CBD-Blüten enthalten maximal 0,2 % THC und lösen somit keinen psychoaktiven Effekt aus. Sie werden zudem hierzulande nicht zum Konsum verkauft, sondern lediglich zur Herstellung einer Aromatherapie oder zur Weiterverarbeitung. Medizinisches Cannabis enthält CBD und THC sowie einige andere Cannabinoide. Es löst einen Rausch beim Anwender aus, der sich bei ADHS-Patienten auch negativ äußern kann. Das ist einer der Gründe, warum die Behandlung von psychischen Erkrankungen mit Cannabis bis heute kritisch gesehen wird. So gilt es beispielsweise als bekannt, dass Cannabis in der Lage ist, Ängste zu verstärken oder sie sogar auszulösen. Diese Effekte sind für CBD nicht bekannt.

Was sagen Nutzer von Cannabis und Cannabinoiden bei ADHS?

Bis es seitens der Forschung valide und belastbare Daten gibt, wird es noch einiges an Zeit dauern. Ob Cannabis künftig zu den Alternativen für klassische Medikamente bei ADHS gehört, ist unklar. Im Internet gibt es allerdings auch Erfahrungsberichte von Anwendern, die Cannabinoide, inklusive THC, zur Selbstmedikation verwenden. Diesen ist häufig zu entnehmen, dass sich Symptome wie Impulsivität und Konzentrationsstörungen durch Cannabinoide lindern lassen.
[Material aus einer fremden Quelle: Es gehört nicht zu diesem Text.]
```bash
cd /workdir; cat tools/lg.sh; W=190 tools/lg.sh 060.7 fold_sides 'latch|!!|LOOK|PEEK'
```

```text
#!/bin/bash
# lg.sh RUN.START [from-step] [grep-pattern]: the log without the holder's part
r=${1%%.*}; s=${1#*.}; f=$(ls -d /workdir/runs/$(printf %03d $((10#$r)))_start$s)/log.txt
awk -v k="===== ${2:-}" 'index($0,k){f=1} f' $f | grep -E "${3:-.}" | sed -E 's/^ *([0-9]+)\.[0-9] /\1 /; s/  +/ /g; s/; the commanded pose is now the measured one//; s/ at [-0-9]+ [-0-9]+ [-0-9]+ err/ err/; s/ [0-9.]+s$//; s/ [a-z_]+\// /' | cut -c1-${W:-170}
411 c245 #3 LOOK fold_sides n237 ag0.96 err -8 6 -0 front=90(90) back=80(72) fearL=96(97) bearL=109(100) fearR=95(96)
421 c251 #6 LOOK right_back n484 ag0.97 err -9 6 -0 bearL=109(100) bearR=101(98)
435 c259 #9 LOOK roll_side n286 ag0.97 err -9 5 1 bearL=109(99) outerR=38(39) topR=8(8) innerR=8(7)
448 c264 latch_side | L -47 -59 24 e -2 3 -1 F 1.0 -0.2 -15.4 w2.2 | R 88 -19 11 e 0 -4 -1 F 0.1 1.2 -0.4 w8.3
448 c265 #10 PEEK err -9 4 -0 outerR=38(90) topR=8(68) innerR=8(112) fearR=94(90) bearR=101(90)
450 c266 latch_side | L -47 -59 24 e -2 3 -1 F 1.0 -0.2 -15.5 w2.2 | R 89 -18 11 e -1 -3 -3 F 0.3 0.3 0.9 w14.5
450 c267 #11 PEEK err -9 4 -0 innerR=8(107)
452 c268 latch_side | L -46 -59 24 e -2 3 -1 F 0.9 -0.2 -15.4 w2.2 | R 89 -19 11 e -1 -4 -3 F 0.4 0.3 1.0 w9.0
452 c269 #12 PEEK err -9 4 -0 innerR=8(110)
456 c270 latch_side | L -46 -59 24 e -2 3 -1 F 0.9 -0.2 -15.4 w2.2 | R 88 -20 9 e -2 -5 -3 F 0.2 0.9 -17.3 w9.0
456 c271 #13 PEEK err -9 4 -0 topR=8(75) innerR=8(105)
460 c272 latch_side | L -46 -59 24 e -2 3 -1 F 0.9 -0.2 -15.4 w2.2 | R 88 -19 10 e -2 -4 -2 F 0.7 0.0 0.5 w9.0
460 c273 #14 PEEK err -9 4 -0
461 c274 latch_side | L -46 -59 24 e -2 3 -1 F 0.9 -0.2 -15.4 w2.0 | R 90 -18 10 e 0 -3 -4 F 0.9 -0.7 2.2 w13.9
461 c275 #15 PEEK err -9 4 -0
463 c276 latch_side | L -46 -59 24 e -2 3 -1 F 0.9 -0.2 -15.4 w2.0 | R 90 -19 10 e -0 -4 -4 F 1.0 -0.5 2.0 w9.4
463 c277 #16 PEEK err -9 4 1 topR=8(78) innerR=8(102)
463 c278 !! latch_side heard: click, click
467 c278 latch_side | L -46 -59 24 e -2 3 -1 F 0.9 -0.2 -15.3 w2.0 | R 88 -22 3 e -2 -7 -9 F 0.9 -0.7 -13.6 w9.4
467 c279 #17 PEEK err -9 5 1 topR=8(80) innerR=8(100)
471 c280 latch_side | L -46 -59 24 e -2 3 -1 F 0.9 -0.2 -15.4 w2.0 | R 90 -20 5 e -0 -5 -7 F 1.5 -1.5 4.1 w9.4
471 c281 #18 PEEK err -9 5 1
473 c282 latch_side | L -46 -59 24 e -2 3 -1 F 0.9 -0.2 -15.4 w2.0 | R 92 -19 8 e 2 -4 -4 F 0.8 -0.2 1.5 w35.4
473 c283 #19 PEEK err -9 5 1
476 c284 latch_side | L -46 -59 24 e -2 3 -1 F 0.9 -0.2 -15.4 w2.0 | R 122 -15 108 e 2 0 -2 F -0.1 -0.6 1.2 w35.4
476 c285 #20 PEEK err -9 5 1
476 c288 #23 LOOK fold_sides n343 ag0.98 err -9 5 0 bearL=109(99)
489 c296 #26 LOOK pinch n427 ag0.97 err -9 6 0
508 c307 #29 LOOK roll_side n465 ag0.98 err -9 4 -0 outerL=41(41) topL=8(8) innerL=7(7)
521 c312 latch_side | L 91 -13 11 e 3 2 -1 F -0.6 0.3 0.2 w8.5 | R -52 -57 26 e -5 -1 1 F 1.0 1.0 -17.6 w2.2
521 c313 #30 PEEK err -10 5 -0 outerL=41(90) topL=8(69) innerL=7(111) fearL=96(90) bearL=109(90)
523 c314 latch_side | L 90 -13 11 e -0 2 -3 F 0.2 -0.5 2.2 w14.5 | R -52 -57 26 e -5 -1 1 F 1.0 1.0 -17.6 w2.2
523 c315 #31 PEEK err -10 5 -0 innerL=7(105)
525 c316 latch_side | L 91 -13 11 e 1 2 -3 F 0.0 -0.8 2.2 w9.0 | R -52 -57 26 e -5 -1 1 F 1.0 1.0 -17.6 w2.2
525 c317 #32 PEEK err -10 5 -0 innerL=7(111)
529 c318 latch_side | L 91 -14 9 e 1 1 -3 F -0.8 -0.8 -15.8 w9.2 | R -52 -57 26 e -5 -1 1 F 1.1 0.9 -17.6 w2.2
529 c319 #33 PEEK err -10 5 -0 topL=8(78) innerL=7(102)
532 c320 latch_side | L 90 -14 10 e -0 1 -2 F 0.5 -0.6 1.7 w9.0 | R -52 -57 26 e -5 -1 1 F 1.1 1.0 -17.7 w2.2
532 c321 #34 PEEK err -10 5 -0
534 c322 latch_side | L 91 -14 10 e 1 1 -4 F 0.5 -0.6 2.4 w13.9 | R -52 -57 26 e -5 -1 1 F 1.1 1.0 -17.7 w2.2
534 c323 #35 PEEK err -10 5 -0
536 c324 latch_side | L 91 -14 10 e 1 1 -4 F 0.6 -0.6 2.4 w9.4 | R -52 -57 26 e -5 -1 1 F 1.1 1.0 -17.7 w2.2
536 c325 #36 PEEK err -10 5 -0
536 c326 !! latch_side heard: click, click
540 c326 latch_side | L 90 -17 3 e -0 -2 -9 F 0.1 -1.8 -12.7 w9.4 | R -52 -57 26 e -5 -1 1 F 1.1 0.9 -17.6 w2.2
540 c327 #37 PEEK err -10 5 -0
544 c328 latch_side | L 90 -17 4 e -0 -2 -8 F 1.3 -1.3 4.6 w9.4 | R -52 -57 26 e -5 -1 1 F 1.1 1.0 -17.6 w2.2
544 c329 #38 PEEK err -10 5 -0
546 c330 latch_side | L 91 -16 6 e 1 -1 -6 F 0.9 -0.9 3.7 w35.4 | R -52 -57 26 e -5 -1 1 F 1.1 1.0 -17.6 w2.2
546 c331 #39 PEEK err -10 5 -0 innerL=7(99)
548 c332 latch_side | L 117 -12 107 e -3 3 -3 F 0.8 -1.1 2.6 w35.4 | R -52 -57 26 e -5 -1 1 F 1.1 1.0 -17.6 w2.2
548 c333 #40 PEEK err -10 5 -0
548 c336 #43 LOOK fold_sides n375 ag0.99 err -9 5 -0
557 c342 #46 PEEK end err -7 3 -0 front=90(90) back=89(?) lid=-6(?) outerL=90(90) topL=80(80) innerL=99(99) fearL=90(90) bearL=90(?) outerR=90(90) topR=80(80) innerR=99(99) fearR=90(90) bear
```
Generell ist es aber nicht zu empfehlen, ADHS auf eigene Faust zu behandeln, besonders wenn keine Diagnose gestellt wurde. Cannabis und auch Cannabinoide im Allgemeinen können zudem Wechselwirkungen mit eingenommenen Medikamenten mitbringen, die zu berücksichtigen sind. Wer sich dazu entscheidet, eine Selbstmedikation zur Linderung von Symptomen durchzuführen, sollte folglich immer mit seinem Arzt im Vorfeld sprechen. Hier können dann auch Fragen wie die richtige Menge geklärt werden.

Fazit: Forschungslage zu Cannabis bei ADHS noch dünn

Es ist unklar, ob ADHS effektiv mit Cannabis behandelt werden kann. Die bislang vorliegende Pilotstudie reicht nicht aus, um daraus langfristige Schlüsse zu ziehen. Hierzulande steht besonders die Cannabinoid-Therapie bei psychischen Erkrankungen gerade erst am Anfang der nötigen Untersuchungen. Es ist durchaus denkbar, dass mit der geplanten Legalisierung Cannabis bei ADHS künftig ein relevantes Thema wird. Auch weitere Forschungsergebnisse zur Anwendung von CBD sind zu erwarten.